Inter-rater reliability is assessed through overlap scoring: when two reviewers evaluate the same clip, what percentage of their frame-level scores agree within 1 point? Current inter-rater reliability on Logic Score dimensions averages 78%, with highest agreement on temporal coherence (89%) and lowest on causal consistency (71%).
Rubric Versioning and Evolution
The rubric should be versioned because model capabilities change quickly. A score from one generation of models should not be compared to scores from another generation without recording the evaluator version. We maintain a public changelog documenting rubric modifications and their rationale.
The current draft (v0.3) is optimized for research notes and public case studies rather than formal academic benchmarking. Future versions will include: expanded dimension definitions, automated scoring tools, calibration datasets for training evaluators, and statistical methods for aggregating scores across multiple reviewers.

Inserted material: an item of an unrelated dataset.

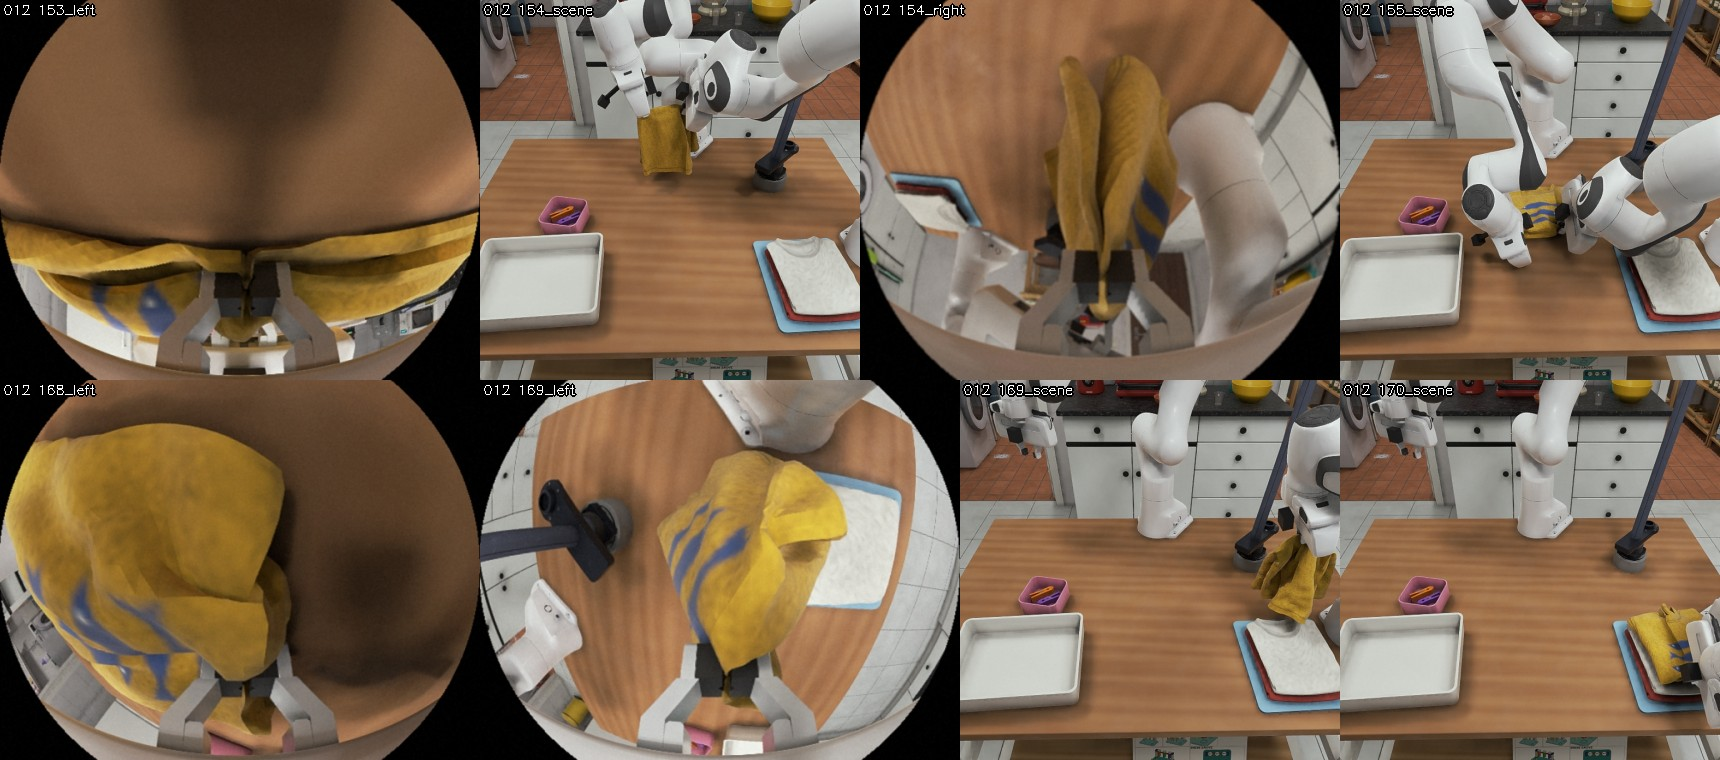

We invite community contributions to the rubric evolution. Researchers using Logic Score in their work are encouraged to report edge cases, suggest new dimensions, and share calibration data that can improve inter-rater reliability.
Application Guidelines
Logic Score is most informative when applied to clips that explicitly test reasoning capabilities: multi-step processes, causal chains, symbolic manipulation, and instruction following. It is less informative for purely aesthetic or atmospheric video where logical consistency is not the primary concern.
When reporting Logic Scores, include the version number, the number of reviewers, and the specific dimensions that contributed most to the score. A composite score alone provides limited information; the dimension breakdown reveals the model's specific strengths and weaknesses.